Abstract Background: Cocaine intoxication is found in a significant subset of emergency department (ED) patients presenting with traumatic brain injury (TBI). Objectives: To investigate the effects of acute cocaine intoxication on physiologic and metabolic parameters in a model of experimental TBI. Methods: Under inhalational anesthesia, swine were instrumented and subjected to fluid percussion TBI of 3 atm. Two groups were studied: TBI and cocaine ( n = 7) and TBI only ( n = 7). Two sequential doses of cocaine hydrochloride were administered intravenously to the animals receiving cocaine: 4 mg/kg 10 minutes prior to injury and 2 mg/kg 1 minute prior to injury. Control animals received normal saline. Cardiorespiratory and cerebral physiologic data were monitored for 180 minutes following injury. Cerebral blood flow (CBF) was measured using dye‐labeled microspheres.

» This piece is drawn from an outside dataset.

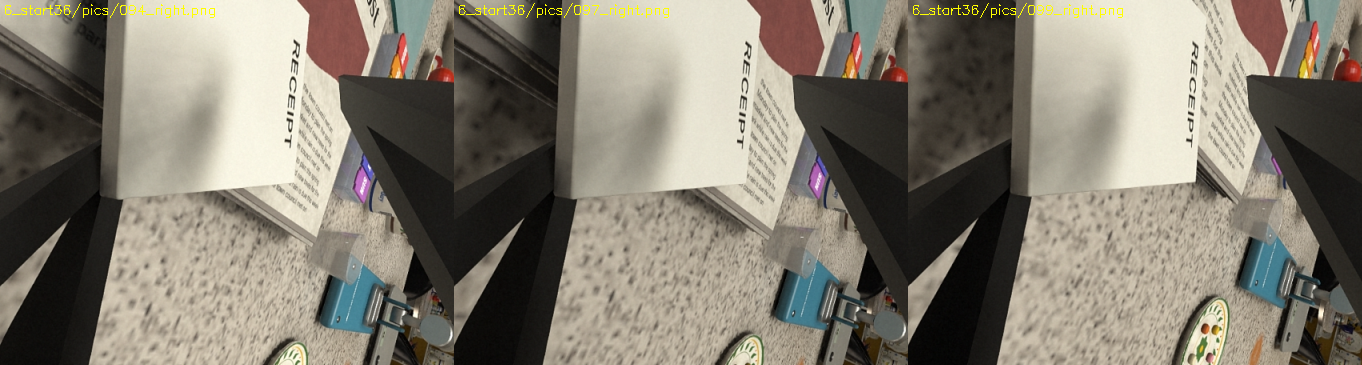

Serum cocaine levels were measured by gas chromatography/mass spectrometry. Results: Mean (±SD) cocaine levels at the time of injury were 1,771 (±403) ng/mL. All animals survived the 180‐minute observation period. There was a trend toward higher intracranial pressure (ICP) in the control (15.4 ± 8.2) vs. cocaine‐treated (11.1 ± 5.8) animals, although this did not reach statistical significance (p = 0.18). Cerebral venous lactate (CVL) levels also trended higher in the control (1.14 ± 0.22) vs. cocaine‐treated (0.91 ± 0.19) groups (p = 0.06). Cerebral perfusion pressures (CPPs), however, did not differ between groups. The CBF values decreased significantly from baseline in both groups but were not different between groups. Conclusions: Cocaine‐intoxicated animals subjected to TBI showed no significant difference in primary outcome measures of CPP or CBF, although a nonsignificant trend toward lower ICP was noted. Overall, acute cocaine intoxication did not adversely affect the physiologic parameters examined in this TBI model.